Estaba sentada en mi cocina, mirando por la ventana. El otoño ya no susurraba — hablaba en voz alta, con carácter.
Los árboles soltaban sus hojas como yo soltaba viejos hábitos. Y con cada hoja, algo dentro de mí se aligeraba.
El café hervía en la estufa. Ya no lo preparaba como una mamá automática que tiene que correr entre el desayuno y llevar a la escuela, sino como una mujer que quiere saborear el aroma y el momento.
En la mesa había una libreta nueva. No para listas de tareas. Sino para ideas.
La escuela de danza comenzaba a revivir. Nuevos grupos, nuevas chicas. Llegaban cansadas, tensas. Y se iban con sonrisas, a veces — con un brillo en los ojos.
Yo las miraba… y me veía a mí misma. A la de antes. La que aún tenía miedo.
Y ahora — ya no.
El teléfono vibró.
Slávik:
“¿Tú crees que el otoño es para nuevos comienzos? Porque estoy pensando en tomarme una semana libre y venir. No como visita. Solo para estar cerca.”
No respondí de inmediato. Tomé un sorbo de café. Lo saboreé.
Y pensé: Ya no corro. Ahora — espero.
Le escribí:
“Creo que el otoño es cuando todo lo innecesario cae. Y queda solo lo verdadero. Ven.”
Esa misma noche, Liza y yo horneamos un pastel de manzana. Harina en la nariz, risas en el aire, nuestra música favorita de fondo.
Dejé de pensar que la felicidad tiene que ser perfecta. Tiene que ser viva.

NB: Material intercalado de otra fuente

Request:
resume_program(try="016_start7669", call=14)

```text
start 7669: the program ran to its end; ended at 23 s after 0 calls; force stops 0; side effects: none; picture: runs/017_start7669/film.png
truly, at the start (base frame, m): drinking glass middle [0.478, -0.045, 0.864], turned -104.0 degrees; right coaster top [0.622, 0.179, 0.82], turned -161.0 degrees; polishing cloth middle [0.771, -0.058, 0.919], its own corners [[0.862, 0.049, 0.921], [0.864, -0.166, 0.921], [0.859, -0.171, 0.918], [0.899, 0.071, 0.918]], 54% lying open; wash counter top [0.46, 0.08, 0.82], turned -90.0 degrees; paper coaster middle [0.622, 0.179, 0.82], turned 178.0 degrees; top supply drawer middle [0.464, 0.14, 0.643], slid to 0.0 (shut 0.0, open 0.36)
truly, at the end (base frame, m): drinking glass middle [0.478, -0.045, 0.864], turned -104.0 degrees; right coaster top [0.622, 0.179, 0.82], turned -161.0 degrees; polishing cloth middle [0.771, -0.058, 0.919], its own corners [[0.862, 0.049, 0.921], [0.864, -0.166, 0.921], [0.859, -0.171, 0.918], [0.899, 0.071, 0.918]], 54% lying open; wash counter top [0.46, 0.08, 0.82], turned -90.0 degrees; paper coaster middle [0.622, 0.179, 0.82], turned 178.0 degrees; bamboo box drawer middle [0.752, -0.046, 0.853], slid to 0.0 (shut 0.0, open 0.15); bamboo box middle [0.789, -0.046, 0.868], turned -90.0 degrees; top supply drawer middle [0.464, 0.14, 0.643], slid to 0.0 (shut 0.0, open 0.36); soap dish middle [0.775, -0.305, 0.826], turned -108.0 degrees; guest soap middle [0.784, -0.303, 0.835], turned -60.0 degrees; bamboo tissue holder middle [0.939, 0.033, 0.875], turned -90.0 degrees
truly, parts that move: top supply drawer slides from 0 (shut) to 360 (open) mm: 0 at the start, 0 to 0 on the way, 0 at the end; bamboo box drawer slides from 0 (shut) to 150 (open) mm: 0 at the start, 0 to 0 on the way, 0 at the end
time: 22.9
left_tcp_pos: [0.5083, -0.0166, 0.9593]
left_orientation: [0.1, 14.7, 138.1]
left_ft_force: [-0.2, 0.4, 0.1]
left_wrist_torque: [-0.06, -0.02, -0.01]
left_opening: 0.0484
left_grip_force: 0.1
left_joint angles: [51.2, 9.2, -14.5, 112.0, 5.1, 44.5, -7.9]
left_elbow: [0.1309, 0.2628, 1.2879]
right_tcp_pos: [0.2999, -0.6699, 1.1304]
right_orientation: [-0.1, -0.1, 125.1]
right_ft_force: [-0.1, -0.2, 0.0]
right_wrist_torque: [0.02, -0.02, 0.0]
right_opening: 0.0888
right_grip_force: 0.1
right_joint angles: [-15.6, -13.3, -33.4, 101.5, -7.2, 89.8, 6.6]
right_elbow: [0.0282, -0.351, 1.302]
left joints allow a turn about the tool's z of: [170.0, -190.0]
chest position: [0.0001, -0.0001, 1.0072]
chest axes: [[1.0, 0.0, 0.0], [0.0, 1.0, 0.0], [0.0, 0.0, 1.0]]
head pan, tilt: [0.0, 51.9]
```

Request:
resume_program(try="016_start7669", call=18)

— Mamá, ¿Slávik va a comer pastel con nosotras? — preguntó de repente.
— Si alcanza a llegar, sí, — sonreí.
— ¿Y te gusta?
— Él es… luz. Y calma.
Liza asintió, como si hubiera entendido algo. Tal vez sí lo entendió.
Al día siguiente me desperté con una sensación extraña: como si algo nuevo estuviera tocando la puerta. No fuerte. Sin insistir. Pero con firmeza.
Me levanté, me hice una coleta apretada, me puse el suéter nuevo que había guardado “para una ocasión especial”, y salí.
El aire estaba fresco, un poco amargo. Y olía… a comienzo.
Y justo al pasar por nuestro banco frente a casa, lo vi.
Slávik.
Sentado con un termo y un croissant en la mano.
— Decidí no esperar al lunes, — dijo. — ¿Puedo quedarme para el pastel?
Sonreí.
— Entra. Justo se enfrió.
A veces la vida no cambia cuando tú decides — sino cuando simplemente te permites.